SELEBRITI

Mengupas Perjuangan dan Persahabatan Anak-Anak Panti Lewat Drama Musikal Dian

Sabtu, 25 Mei 2019 20:12 Penulis: Guntur Merdekawan

Dian The Musical Road to A Musical Film / Credit: KapanLagi - Nurwahyunan

Kapanlagi.com - Jiwa seni bisa dimiliki siapa saja, seperti yang ditunjukkan oleh anak-anak panti asuhan Yayasan Prima Unggul (YPU). Hari Sabtu (24/5) kemarin, mereka menggelar menyajikan sebuah drama musikal bertajuk Dian The Musical Road to A Musical Film, tepatnya di Ciputra Artpreneur, Lotte Shopping Avenue, Kuningan, Jakarta Selatan.

Sederet artis juga turut meramaikan pagelaran tersebut, seperti Lea Simanjuntak, Mario Ginanjar (Kahitna), hingga Tompi.
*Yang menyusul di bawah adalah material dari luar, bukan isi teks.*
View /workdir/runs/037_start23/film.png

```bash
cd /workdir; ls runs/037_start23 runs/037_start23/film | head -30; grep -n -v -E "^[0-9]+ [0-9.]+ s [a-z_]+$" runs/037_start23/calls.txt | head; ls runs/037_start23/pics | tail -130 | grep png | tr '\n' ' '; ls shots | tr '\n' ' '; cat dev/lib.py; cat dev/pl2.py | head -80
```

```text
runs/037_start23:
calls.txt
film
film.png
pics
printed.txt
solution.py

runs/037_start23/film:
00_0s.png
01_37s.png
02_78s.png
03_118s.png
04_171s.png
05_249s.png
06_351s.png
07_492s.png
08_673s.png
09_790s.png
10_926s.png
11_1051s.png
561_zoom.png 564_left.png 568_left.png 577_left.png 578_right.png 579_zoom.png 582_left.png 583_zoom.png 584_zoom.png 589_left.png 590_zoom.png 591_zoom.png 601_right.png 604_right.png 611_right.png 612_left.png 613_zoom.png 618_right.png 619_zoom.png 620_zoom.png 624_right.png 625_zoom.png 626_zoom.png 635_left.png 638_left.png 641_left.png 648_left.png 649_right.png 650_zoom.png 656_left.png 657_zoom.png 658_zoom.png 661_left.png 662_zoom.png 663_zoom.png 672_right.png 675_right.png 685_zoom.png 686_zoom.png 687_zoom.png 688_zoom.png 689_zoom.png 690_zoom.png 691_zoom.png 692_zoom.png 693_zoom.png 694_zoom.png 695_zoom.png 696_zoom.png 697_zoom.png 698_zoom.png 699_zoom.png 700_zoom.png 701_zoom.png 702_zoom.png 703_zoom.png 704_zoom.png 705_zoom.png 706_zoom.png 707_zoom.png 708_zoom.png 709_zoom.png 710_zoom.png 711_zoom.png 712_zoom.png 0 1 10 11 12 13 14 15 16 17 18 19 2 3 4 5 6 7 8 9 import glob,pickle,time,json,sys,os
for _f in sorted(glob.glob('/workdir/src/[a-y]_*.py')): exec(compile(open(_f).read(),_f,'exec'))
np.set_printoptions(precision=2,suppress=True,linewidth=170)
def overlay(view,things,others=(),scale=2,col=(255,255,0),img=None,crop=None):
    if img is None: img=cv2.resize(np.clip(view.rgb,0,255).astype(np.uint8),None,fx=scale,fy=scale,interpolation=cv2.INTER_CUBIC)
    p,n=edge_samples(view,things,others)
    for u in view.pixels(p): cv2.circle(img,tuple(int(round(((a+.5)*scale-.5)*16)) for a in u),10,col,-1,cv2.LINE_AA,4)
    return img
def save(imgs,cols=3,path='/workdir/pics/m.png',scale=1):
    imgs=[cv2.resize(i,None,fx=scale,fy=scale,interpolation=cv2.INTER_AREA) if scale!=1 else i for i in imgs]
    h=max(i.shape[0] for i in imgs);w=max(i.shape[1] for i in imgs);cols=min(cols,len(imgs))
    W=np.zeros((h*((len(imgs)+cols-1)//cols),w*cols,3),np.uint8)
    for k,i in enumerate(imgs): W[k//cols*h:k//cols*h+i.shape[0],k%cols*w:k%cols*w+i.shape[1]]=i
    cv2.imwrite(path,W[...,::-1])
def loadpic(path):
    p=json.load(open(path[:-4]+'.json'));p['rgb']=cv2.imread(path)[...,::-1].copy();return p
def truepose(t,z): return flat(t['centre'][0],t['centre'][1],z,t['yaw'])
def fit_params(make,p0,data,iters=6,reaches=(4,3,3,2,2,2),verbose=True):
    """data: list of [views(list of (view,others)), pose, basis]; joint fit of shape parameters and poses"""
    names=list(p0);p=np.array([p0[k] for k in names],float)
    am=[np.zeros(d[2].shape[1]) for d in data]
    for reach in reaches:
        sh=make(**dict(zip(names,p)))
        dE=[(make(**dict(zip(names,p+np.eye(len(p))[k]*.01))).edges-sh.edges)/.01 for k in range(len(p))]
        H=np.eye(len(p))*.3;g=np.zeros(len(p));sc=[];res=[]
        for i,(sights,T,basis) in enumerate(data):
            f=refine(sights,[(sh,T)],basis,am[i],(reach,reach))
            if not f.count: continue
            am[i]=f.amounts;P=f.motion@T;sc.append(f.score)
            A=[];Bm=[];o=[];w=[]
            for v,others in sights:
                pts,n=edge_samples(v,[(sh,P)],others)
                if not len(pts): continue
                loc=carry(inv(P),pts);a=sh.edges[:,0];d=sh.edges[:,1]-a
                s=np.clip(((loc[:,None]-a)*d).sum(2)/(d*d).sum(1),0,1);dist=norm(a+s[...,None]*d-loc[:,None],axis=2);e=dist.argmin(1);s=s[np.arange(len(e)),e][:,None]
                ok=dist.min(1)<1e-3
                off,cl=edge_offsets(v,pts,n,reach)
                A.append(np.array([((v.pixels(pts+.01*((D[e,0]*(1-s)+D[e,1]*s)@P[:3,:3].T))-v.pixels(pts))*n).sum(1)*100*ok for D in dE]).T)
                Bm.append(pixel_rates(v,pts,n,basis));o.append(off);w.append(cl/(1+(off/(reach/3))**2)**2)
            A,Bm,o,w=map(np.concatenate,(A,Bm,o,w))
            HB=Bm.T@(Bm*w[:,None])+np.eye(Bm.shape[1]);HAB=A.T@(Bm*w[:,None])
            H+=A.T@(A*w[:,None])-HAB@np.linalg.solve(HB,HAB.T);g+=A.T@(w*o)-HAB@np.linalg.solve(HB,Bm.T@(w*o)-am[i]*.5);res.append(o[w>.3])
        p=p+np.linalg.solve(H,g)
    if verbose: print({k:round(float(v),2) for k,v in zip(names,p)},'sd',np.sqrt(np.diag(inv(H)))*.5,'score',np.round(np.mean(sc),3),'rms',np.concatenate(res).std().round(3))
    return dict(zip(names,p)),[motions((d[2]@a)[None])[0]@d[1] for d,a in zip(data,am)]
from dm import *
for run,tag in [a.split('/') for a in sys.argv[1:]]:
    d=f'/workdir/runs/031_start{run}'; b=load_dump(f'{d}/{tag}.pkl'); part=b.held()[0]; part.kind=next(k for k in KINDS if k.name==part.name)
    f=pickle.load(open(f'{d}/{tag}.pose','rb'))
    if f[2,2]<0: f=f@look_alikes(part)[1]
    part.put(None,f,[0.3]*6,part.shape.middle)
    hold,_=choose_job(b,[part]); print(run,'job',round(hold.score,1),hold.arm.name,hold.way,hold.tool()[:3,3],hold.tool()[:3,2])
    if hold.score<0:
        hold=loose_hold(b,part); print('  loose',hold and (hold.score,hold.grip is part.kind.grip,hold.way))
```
Pementasan drama musikal Dian juga sekaligus menjadi peringatan ulang tahun YPU yang ke-8.

Dilansir dari Fimela.com, Dian merupakan gambaran nyata kehidupan sehari-hari anak panti asuhan YPU yang kental akan perjuangan dan persahabatan di tengah keriangan yang ditunjukkan. Ceritanya berpusat pada sosok bernama Dian, seorang anak di panti asuhan bersama belasan anak lainnya yang memiliki minat tinggi di bidang seni, terutama tarik suara. Sambil terus meretas mimpinya di bidang bernyanyi, anak-anak panti juga harus berjuang untuk hidup dengan berwirausaha.

Di tengah keterbatasan, Dian dan teman-temannya menjalani hari dengan berjualan makanan. Kabar baik muncul saat Martin, pimpinan Yayasan memberitahu anak-anak jika mereka akan mendapat pelatih vokal bernama Lea (Lea Simanjuntak) untuk mewujudkan mimpi memiliki album rekaman.

1. Cobaan

Semangat anak-anak panti untuk memiliki album musik semakin nyata lantaran Lea juga melibatkan salah satu sahabatnya, Mario (Mario Ginanjar) untuk ikut mewujudkan mimpi anak-anak panti. Namun tentunya impian mereka tak semudah itu terwujud karena banyak ujian dan cobaan yang datang menghadang, seperti salah satunya ditipu oknum penyelenggara event dan masih banyak lainnya.

Sebuah pesan terselubung juga terselip di tengah cerita, di mana para penghuni panti dibekali dengan jiwa wirausaha supaya bisa mandiri. Artinya, tak semua anak panti itu merupakan objek belas kasihan.

"Saya mendidik mereka (anak panti asuhan) di bidang kewirausahaan dengan tujuan setelah keluar mereka bisa mandiri dan memberikan dampak positif bagi banyak orang," ujar Martin selaku pendiri YPU.


2. Lanjut ke Film Musikal

Meski menggambarkan tentang perjuangan hidup, cerita drama musikal Dian dikemas secara ringan dan mudah dicerna. Tak jarang, gelak tawa pun hadir dari penonton melihat tingkah polah anak-anak di atas panggung.

"Melalui pengembangan seni, anak-anak mengembangkan potensi di bidang seni. Kita punya harapan setelah drama musikal ini, tahun depan akan terwujud film musikal," sambung Martin.


3. Tompi Feat Ayesha

Tak hanya berdrama musikal, anak-anak YPU juga unjuk kebolehan dalam hal menari. Mulai dari tarian modern sampai beberapa tari tradisional dari beberapa daerah di Indonesia juga turut ditampilkan dalam pagelaran yang berlangsung sekitar 3 jam itu.

Tak sekedar penampilan anak-anak panti asuhan YPU yang mampu menghibur dengan berbagai bakat seni yang dimiliki, kehadiran para kolaborator juga turut mencuri perhatian. Salah satunya adalah kemunculan Tompi bersama anaknya, Ayesha yang berduet di atas panggung.